Lord Stern: Flawed economic models underestimate climate risk

Flawed climate economic modelling is underestimating the damage that climate change is causing as well as underestimating the potential of technology to remedy these damages, Lord Nicholas Stern has claimed.


Chair of the Grantham Research Institute on Climate Change and the Environment, Lord Stern has called on researchers to ‘radically improve’ the economic models used to estimate the costs of climate change, claiming that ‘the world deserves better’.

His comments, published in the journal Nature yesterday (24 February) state: “Current economic models tend to underestimate seriously both the potential impacts of dangerous climate change and the wider benefits of a transition to low-carbon growth. There is an urgent need for a new generation of models that give a more accurate picture.”

Lord Stern used the Intergovernmental Panel on Climate Change’s (IPCC) Fifth Assessment Report to acknowledge the challenges that researchers face when attempting to estimate the global economic impacts of climate change.

He states that existing models fail to account for tipping points and catastrophic repercussions – such as rising sea levels and permafrost thawing – when estimating climate costs.

Stern’s warning

The article states: “It is these hard-to-predict impacts that are the most troubling potential consequences of inaction. The next IPCC report needs to be based on a much more robust body of economics literature, which we must create now. It could make a crucial difference.”

Lord Stern also warned that policy makers have been left misguided by these models which suggest that fossil fuels can be consumed in greater quantities without any negative consequences to economic growth.

According to Stern the Paris Agreement could also be nullified unless ‘incremental improvements’ to economic models are introduced.

Stern calls on new models to be introduced which highlight the ‘damage functions’ of economic losses in relation to climate change.
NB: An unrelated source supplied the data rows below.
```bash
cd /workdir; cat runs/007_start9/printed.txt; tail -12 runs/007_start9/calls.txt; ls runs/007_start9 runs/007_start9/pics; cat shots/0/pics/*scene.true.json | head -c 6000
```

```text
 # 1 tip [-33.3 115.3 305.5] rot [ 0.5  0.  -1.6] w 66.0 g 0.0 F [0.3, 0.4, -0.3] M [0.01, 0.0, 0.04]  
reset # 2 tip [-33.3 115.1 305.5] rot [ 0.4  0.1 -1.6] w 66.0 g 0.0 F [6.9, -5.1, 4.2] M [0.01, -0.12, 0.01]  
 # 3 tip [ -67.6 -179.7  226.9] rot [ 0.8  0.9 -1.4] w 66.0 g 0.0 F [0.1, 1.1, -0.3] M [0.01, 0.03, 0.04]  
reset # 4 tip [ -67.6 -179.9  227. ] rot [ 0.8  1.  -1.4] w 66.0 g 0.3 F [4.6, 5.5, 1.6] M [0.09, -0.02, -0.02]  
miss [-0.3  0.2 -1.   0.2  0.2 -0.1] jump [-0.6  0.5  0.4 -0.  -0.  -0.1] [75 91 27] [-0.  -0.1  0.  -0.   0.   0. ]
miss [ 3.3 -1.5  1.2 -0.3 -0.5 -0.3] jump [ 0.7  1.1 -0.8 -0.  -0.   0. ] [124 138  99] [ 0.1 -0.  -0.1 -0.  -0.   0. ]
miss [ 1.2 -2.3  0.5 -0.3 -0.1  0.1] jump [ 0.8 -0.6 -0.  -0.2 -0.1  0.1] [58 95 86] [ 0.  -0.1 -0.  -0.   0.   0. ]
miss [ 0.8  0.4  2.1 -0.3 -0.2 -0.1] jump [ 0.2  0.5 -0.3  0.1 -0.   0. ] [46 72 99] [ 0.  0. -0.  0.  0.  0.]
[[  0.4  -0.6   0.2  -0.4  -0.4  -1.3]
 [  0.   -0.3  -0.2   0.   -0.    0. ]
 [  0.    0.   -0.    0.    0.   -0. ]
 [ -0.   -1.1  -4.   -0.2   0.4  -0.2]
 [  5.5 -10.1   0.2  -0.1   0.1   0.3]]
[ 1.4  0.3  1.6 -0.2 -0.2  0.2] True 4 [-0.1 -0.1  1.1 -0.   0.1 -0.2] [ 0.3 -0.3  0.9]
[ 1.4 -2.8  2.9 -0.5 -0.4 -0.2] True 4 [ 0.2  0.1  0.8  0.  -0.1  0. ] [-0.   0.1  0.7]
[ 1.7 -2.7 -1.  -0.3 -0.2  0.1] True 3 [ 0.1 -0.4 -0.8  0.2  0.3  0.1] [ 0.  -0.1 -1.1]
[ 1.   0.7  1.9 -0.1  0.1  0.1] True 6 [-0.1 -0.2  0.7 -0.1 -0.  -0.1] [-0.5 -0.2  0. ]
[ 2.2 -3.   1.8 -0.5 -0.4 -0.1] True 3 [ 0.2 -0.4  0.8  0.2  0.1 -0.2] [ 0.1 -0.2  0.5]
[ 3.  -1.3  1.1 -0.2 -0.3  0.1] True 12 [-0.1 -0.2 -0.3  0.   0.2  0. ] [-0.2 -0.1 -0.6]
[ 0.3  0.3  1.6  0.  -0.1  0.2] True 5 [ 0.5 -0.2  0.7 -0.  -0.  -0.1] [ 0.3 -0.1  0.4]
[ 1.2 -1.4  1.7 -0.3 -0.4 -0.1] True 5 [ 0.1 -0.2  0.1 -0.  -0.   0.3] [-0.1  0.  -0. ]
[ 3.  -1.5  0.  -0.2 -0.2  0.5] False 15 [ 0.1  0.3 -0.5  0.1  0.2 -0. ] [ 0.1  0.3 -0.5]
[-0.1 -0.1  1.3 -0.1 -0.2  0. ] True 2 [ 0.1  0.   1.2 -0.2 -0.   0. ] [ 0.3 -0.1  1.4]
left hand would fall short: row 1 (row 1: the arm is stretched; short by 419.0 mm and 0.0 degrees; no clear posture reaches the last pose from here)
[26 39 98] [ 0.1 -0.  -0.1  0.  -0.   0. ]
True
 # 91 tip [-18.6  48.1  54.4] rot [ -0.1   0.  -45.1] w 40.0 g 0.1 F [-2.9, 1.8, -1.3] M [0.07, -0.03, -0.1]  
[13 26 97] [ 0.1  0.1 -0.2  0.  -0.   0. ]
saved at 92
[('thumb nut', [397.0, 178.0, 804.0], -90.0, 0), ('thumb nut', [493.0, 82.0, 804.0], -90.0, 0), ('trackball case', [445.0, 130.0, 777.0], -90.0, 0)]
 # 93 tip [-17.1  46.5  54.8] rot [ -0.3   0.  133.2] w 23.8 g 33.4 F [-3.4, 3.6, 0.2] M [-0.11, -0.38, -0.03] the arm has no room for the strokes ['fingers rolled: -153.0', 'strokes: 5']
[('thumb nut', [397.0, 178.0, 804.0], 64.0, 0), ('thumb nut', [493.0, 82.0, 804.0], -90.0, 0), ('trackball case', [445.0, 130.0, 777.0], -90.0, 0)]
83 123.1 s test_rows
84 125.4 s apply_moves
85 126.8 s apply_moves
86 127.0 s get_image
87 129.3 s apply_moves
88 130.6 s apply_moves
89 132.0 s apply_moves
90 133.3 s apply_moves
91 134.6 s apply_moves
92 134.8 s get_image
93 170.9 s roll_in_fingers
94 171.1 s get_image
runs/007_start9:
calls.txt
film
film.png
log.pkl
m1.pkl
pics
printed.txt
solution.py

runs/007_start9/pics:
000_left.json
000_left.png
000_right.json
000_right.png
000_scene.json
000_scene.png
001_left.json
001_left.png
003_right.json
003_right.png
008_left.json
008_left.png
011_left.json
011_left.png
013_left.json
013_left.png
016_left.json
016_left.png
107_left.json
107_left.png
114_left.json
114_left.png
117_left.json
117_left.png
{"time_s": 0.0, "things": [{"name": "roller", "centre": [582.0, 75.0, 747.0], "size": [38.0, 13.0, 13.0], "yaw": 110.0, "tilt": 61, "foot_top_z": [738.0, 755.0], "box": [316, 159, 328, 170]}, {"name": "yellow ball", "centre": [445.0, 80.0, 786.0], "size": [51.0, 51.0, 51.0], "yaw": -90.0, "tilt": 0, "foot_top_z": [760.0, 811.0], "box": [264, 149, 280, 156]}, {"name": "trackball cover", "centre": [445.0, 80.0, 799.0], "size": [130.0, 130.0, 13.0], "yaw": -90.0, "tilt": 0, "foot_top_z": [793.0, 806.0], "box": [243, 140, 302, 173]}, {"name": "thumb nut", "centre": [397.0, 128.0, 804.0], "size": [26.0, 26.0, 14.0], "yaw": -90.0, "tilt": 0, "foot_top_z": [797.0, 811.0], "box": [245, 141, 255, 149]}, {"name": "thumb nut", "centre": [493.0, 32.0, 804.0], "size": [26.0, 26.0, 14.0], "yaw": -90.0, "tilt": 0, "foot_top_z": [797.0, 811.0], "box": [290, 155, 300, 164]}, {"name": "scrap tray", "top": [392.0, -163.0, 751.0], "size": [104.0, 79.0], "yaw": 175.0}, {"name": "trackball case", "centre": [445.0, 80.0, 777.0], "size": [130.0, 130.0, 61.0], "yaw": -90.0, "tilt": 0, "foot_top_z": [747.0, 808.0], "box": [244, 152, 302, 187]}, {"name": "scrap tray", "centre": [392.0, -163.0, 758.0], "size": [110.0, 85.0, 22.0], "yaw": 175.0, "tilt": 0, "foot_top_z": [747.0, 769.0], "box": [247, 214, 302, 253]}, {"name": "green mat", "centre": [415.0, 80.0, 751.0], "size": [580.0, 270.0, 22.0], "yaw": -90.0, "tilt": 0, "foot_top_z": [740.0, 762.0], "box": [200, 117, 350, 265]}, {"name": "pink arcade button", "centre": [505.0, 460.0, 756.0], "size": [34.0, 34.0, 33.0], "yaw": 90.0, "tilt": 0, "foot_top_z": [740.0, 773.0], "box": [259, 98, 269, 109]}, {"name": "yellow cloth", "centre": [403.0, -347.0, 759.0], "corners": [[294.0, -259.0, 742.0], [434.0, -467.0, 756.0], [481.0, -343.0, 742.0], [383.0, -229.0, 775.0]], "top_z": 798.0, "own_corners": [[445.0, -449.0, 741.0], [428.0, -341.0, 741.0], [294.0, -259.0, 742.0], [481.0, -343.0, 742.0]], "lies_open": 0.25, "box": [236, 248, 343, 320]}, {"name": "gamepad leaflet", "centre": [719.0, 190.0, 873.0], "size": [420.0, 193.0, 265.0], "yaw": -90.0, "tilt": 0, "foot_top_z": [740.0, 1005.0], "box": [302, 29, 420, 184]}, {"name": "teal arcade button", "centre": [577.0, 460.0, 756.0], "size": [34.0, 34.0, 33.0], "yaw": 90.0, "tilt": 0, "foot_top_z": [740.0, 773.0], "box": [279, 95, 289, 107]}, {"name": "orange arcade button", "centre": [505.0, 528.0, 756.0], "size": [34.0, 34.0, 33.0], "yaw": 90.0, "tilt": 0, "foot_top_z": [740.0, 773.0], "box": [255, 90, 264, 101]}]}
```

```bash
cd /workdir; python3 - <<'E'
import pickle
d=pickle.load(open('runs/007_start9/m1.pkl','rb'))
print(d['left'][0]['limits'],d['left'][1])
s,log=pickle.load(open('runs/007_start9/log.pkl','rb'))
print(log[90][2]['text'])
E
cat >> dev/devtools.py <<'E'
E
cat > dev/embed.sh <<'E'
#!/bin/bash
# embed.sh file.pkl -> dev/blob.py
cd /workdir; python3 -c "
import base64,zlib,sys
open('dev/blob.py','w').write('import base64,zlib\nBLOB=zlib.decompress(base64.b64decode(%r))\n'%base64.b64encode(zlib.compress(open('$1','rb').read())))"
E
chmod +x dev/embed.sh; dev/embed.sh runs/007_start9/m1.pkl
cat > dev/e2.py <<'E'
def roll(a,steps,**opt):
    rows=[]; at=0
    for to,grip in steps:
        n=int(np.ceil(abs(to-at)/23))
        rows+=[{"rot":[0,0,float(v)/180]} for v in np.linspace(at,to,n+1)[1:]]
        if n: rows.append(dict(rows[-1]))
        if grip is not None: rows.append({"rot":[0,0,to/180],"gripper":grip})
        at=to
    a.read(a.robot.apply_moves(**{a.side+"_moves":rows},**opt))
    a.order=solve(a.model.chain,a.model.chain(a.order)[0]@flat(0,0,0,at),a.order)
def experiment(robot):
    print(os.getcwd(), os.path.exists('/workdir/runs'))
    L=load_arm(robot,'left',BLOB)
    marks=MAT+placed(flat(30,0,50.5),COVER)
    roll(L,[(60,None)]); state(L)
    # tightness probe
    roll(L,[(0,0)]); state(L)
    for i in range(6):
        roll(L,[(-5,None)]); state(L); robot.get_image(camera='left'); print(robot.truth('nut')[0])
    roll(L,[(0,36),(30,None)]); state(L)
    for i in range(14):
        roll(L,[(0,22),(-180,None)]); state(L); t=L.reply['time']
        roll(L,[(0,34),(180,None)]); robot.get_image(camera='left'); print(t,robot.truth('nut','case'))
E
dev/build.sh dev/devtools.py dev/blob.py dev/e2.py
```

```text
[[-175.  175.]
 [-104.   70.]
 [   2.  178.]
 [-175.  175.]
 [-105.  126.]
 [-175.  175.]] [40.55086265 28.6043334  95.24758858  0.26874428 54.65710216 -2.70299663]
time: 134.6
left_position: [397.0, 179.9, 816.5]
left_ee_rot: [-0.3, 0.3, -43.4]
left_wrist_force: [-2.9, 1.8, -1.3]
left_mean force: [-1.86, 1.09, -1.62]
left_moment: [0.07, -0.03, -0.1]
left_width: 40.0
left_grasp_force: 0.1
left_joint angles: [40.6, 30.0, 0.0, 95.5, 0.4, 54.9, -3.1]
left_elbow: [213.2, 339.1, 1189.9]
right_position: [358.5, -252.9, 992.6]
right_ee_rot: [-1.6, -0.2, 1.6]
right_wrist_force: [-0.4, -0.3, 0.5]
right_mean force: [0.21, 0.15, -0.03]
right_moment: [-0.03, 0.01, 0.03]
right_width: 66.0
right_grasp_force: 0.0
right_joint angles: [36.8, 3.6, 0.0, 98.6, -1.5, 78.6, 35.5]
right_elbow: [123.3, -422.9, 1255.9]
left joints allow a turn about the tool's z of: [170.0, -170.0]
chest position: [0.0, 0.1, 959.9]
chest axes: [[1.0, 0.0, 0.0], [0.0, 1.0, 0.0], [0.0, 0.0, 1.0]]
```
These include dynamic stochastic computable general equilibrium (DSGE) models to account for future uncertainties and agent-based models (ABMs), which are widely used in the finance sector.

The article states: “Now, a concerted effort is required by the research community to explore as many potential avenues as possible to better estimate the costs of action and inaction on climate change.

“The IPCC should distil what policy-makers need to inform their decision-making. Learned societies and national academies must bring together researchers from a wide range of relevant disciplines to focus attention on improving economic modelling quickly.

“There is huge potential in future technologies that can drive change. These are omitted or badly underestimated in our current climate modelling — deeply damaging to our guidance for policy-making. The well-being and prosperity of future generations are worth more.”

Lord Stern has previously warned that the pledges made by major international emitters ahead of the Paris UN conference were not strong enough to limit global warming to 2C.

After the New Climate Economy (NCE) asserted that carbon pricing can significantly reduce emissions without harming the global economy, Stern stated that the ‘time was right’ to introduce carbon prices and reform fossil fuel subsidies.